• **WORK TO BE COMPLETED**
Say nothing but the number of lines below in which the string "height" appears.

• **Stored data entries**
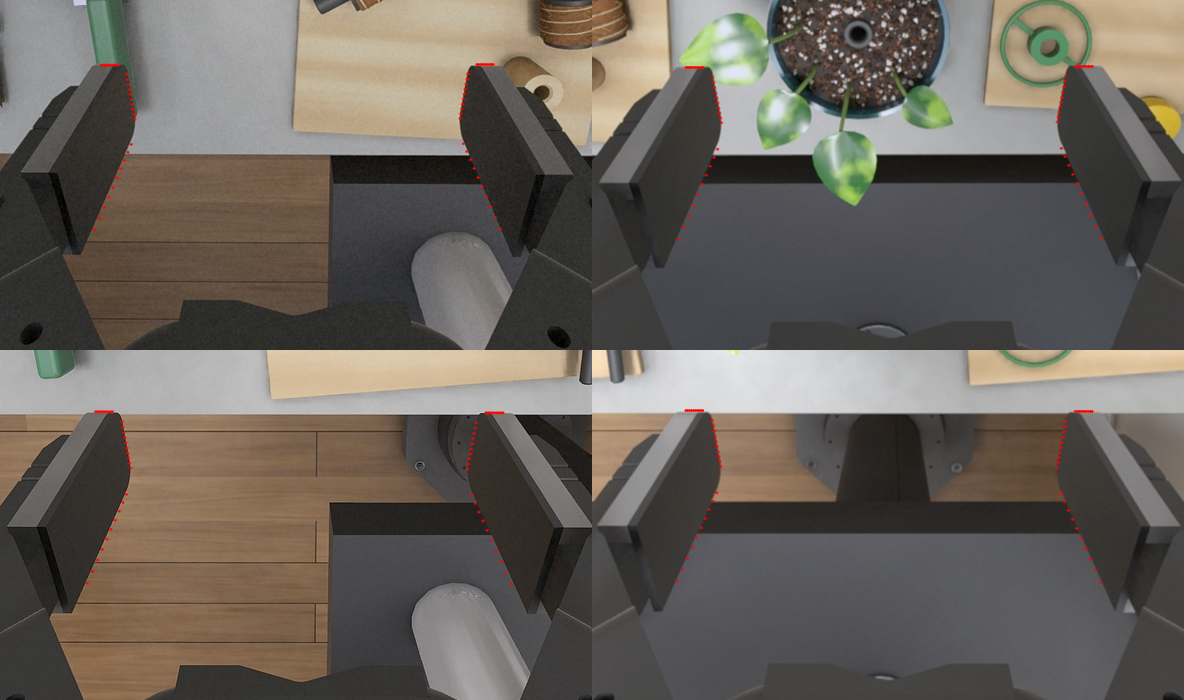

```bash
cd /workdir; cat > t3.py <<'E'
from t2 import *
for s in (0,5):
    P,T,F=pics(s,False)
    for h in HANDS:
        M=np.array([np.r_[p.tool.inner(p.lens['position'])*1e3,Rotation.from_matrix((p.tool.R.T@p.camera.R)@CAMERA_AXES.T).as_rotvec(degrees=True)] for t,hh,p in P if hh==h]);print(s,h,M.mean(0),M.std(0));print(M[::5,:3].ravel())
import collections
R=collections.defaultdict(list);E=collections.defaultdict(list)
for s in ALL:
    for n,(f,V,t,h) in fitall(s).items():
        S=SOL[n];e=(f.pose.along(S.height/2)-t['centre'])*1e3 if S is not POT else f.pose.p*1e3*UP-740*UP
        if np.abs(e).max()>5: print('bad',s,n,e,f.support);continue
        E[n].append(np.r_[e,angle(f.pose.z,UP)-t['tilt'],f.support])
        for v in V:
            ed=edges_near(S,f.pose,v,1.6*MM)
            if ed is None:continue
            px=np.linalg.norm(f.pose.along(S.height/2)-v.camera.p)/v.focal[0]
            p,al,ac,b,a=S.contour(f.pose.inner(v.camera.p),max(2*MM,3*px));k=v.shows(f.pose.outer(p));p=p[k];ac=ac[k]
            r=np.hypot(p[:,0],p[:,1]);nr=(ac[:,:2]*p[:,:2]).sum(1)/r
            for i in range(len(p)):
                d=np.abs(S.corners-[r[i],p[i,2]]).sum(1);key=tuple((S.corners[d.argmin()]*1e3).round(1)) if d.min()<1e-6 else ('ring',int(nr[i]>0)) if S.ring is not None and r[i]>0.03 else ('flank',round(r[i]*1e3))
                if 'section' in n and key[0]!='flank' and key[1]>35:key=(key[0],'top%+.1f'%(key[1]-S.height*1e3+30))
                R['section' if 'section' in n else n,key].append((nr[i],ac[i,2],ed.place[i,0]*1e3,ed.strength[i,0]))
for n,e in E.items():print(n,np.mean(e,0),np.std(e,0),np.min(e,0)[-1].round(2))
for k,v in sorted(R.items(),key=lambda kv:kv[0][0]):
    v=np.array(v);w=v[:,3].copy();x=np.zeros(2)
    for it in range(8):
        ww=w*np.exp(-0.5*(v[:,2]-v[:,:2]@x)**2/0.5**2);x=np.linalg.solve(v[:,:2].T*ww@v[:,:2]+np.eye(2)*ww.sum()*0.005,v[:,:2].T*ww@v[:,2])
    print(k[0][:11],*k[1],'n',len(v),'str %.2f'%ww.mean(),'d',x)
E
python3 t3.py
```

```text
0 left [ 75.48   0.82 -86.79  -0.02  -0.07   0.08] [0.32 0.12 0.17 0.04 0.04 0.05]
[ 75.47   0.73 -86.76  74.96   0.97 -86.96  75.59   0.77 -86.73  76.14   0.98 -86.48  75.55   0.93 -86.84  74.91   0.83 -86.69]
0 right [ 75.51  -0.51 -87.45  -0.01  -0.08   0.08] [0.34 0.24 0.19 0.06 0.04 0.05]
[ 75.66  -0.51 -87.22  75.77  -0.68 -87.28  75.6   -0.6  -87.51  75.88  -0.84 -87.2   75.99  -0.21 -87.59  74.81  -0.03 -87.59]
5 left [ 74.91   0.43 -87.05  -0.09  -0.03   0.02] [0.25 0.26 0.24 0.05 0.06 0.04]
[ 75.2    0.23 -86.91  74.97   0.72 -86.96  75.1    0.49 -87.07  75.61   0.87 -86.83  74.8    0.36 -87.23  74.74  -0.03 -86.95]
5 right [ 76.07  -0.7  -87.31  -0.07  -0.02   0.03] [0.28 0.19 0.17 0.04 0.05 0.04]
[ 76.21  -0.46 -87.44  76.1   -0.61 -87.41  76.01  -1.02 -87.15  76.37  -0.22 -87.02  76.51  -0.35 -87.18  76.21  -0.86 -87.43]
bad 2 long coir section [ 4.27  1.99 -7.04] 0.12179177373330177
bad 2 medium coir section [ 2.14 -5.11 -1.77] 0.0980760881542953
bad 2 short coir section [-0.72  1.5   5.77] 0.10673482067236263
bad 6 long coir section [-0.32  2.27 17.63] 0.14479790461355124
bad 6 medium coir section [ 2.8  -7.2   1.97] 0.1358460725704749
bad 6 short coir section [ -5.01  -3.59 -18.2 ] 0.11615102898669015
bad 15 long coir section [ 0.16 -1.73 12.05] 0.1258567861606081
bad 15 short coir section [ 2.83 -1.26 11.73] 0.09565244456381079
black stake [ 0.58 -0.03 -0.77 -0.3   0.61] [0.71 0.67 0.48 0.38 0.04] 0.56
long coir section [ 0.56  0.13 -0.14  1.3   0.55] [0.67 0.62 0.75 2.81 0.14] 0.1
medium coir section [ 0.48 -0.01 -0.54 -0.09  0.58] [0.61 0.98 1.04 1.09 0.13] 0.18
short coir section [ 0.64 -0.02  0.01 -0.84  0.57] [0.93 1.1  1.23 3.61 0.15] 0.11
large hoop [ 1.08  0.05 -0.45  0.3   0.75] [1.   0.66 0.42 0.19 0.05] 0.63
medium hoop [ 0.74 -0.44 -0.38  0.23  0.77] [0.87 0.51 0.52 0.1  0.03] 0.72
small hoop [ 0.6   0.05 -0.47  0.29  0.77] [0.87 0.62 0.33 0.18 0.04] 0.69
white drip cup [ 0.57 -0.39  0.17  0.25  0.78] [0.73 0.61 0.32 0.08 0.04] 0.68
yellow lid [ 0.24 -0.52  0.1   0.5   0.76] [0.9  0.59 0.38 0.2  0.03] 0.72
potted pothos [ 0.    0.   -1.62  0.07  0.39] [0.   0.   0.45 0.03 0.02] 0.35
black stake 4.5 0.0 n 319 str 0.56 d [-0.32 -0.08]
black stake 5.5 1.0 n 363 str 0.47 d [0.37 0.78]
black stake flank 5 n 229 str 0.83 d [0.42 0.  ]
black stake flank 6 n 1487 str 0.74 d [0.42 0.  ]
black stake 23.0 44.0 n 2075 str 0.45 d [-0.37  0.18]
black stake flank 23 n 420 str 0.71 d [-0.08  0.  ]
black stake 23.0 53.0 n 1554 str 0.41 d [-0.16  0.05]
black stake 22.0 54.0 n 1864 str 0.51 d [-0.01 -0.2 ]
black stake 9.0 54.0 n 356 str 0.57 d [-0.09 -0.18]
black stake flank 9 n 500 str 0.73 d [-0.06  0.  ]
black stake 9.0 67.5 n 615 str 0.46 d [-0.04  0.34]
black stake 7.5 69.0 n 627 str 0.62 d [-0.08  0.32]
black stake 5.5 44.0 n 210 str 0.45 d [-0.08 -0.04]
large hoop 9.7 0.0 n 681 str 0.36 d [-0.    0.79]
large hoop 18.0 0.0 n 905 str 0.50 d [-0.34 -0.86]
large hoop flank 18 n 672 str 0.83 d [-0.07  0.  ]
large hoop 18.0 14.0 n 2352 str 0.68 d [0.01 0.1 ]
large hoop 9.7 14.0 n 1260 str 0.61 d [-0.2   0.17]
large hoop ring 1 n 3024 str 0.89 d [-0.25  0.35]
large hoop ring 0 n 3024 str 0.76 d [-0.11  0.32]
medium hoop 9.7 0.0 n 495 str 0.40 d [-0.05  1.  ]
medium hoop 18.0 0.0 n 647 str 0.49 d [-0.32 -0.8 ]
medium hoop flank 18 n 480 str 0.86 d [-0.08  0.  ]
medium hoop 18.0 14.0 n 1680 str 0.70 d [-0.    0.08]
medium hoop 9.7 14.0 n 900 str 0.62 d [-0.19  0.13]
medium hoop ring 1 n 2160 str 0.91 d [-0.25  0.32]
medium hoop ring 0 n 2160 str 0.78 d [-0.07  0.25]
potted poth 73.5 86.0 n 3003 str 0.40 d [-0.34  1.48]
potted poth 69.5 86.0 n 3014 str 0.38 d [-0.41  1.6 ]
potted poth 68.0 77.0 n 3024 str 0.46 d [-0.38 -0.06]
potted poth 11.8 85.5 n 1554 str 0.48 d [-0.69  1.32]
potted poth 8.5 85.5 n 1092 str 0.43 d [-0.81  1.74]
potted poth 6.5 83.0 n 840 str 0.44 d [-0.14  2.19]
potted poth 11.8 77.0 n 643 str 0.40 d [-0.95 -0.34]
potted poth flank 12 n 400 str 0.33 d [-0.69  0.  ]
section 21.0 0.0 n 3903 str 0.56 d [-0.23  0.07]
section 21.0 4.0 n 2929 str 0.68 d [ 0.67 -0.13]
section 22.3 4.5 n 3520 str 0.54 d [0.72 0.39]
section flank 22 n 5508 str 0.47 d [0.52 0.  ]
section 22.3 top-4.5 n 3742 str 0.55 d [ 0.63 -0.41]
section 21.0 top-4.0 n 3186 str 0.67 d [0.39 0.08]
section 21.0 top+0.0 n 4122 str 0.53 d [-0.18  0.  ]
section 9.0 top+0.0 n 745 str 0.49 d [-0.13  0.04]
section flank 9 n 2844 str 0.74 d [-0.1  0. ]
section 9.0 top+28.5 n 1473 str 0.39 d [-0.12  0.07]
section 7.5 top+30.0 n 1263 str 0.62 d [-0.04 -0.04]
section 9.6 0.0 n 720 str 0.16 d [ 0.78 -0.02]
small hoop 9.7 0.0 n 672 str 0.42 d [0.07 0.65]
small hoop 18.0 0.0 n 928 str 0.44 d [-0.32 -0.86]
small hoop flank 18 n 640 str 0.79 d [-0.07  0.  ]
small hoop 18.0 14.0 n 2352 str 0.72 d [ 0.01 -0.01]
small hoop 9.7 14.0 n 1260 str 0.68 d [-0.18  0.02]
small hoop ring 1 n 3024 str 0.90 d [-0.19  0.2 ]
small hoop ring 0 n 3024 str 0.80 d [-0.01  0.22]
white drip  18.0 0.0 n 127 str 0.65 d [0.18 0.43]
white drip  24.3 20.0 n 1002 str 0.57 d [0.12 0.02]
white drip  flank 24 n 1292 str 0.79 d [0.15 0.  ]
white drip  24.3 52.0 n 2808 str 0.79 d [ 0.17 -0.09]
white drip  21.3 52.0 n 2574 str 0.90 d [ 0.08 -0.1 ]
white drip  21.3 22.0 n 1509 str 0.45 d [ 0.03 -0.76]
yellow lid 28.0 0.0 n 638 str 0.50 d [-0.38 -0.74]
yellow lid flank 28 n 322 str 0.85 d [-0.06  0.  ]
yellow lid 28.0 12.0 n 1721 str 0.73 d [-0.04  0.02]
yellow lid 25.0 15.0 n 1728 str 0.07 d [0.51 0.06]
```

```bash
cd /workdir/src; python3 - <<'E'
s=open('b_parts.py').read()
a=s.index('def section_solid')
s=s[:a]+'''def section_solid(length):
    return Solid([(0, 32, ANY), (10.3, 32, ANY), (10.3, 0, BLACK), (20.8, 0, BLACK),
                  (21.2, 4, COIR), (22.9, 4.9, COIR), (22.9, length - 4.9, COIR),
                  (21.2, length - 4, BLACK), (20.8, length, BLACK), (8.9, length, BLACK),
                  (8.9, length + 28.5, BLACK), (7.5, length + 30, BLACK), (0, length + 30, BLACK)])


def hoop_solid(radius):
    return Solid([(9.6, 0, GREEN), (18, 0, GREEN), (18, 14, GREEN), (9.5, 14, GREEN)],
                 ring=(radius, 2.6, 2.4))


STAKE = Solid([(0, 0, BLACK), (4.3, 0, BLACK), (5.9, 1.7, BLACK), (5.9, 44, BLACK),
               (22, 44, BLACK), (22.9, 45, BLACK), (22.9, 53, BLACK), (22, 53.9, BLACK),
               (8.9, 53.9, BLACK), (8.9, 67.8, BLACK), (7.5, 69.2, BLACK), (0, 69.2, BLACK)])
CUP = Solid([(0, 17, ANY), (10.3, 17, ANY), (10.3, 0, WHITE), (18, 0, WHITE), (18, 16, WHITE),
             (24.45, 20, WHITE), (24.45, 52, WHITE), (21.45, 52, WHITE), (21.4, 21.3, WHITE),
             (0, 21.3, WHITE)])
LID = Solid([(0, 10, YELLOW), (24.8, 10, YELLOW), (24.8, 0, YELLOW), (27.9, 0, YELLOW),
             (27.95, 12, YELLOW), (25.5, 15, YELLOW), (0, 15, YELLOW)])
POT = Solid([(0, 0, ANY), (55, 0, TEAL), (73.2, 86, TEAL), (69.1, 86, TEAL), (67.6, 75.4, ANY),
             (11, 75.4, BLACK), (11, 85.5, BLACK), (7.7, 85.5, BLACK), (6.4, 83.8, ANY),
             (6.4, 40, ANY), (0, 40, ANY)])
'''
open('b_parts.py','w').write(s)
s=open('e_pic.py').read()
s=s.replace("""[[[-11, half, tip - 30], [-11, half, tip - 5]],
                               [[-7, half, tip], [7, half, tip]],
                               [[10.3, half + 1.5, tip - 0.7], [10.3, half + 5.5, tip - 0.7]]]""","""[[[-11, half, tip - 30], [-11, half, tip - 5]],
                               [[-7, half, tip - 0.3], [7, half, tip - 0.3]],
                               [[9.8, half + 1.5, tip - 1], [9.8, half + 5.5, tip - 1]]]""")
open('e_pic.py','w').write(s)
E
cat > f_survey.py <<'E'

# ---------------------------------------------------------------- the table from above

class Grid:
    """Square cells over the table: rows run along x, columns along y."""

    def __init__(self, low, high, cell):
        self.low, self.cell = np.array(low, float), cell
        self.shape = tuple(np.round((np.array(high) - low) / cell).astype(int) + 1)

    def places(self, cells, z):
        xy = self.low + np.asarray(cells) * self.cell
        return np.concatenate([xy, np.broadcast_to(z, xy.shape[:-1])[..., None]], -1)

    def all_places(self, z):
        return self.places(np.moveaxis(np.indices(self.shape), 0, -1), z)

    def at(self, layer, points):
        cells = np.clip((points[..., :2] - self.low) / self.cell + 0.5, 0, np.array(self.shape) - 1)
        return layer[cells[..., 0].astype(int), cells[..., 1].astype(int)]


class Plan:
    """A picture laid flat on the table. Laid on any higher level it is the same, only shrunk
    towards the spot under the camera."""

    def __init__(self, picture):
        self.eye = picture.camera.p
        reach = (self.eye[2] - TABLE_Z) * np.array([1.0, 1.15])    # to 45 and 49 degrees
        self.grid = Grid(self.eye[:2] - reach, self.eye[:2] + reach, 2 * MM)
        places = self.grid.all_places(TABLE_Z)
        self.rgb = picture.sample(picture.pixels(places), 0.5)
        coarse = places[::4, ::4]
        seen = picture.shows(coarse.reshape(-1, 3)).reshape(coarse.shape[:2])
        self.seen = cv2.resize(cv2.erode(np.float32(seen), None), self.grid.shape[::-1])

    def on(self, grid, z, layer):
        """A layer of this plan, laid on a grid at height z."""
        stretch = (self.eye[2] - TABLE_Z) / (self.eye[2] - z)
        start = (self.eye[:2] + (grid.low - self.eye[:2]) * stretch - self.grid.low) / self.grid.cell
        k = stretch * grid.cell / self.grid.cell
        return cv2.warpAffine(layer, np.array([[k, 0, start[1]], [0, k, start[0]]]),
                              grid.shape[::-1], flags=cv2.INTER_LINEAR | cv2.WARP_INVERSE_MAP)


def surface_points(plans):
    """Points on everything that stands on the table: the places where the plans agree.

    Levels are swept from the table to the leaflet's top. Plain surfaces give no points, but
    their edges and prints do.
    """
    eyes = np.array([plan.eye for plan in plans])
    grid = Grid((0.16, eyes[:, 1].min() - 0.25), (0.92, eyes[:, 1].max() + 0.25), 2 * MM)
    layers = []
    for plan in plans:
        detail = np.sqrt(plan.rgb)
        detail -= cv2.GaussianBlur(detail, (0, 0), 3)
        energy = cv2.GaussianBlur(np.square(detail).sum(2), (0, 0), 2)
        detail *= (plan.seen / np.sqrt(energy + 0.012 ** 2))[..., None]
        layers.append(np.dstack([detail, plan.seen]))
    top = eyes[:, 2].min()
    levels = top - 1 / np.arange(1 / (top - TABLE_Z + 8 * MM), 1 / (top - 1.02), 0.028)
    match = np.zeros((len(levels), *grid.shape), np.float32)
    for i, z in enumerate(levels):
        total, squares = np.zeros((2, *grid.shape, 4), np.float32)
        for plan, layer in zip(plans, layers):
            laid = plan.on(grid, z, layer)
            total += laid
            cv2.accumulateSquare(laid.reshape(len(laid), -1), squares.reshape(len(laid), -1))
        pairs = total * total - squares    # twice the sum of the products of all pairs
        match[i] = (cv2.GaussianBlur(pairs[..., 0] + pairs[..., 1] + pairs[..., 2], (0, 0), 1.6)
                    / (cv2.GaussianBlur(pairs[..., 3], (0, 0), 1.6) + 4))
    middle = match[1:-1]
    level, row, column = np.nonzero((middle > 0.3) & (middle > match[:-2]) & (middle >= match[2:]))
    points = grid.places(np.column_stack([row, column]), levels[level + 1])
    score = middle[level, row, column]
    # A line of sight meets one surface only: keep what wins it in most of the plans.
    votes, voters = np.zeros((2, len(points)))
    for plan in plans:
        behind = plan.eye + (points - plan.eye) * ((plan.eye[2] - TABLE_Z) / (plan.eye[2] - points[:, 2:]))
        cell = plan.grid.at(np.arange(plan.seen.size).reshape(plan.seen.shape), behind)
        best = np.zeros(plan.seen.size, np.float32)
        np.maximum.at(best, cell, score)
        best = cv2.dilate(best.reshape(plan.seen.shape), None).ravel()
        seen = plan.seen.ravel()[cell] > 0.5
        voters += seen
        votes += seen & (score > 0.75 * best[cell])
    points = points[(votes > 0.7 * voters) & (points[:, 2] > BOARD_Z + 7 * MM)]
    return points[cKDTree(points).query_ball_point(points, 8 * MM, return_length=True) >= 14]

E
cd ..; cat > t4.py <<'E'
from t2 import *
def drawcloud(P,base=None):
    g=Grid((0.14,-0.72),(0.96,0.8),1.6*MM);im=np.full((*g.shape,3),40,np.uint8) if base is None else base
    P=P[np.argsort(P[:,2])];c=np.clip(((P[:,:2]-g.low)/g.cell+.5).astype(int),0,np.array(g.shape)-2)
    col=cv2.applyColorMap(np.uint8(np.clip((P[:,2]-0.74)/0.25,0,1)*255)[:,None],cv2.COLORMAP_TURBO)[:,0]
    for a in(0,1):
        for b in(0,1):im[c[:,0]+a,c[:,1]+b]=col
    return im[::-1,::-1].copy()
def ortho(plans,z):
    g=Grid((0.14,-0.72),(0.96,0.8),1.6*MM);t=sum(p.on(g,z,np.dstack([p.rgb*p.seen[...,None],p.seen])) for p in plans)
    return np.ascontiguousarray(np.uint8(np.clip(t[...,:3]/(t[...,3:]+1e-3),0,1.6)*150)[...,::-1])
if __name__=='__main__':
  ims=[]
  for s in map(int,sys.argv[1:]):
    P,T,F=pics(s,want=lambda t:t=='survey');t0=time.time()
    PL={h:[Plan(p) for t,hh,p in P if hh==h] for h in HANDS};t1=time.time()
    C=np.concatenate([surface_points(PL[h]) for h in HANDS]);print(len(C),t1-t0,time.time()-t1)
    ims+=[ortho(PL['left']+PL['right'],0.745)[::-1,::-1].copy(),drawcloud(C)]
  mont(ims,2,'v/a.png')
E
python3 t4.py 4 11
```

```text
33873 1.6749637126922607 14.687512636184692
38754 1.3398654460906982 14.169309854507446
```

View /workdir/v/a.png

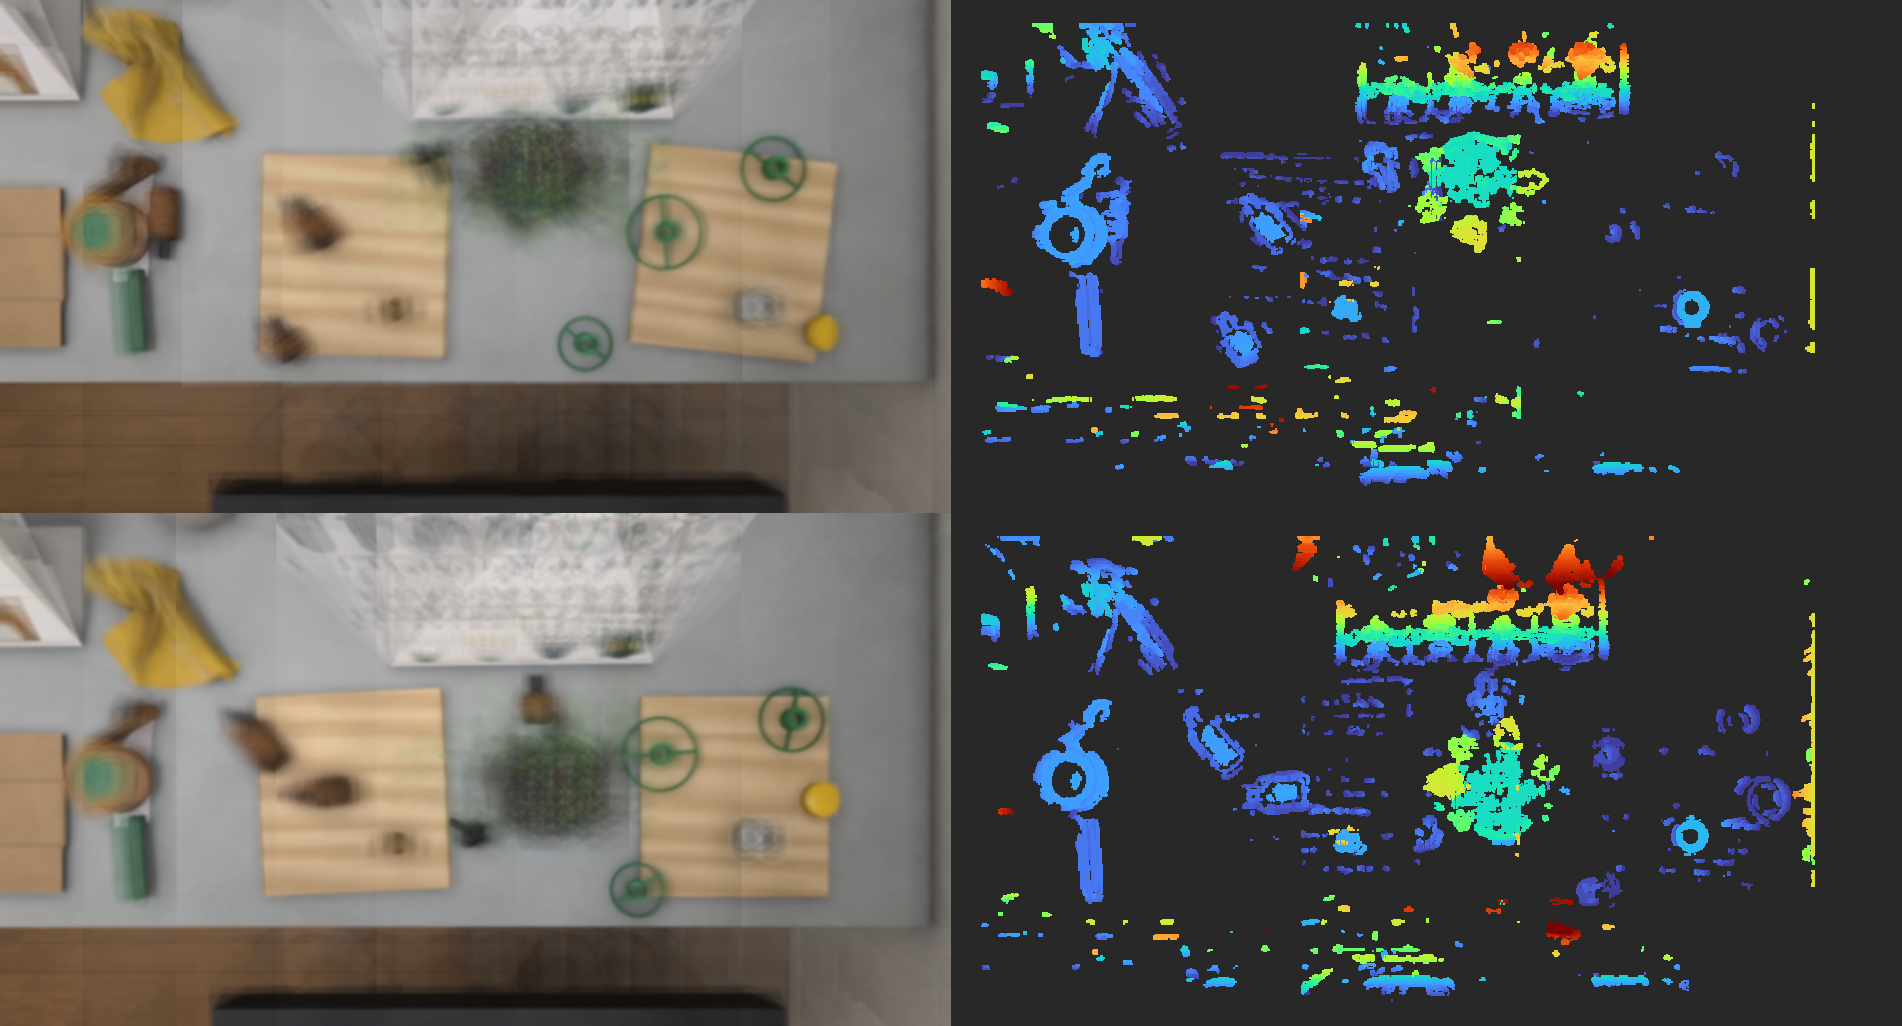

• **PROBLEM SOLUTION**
4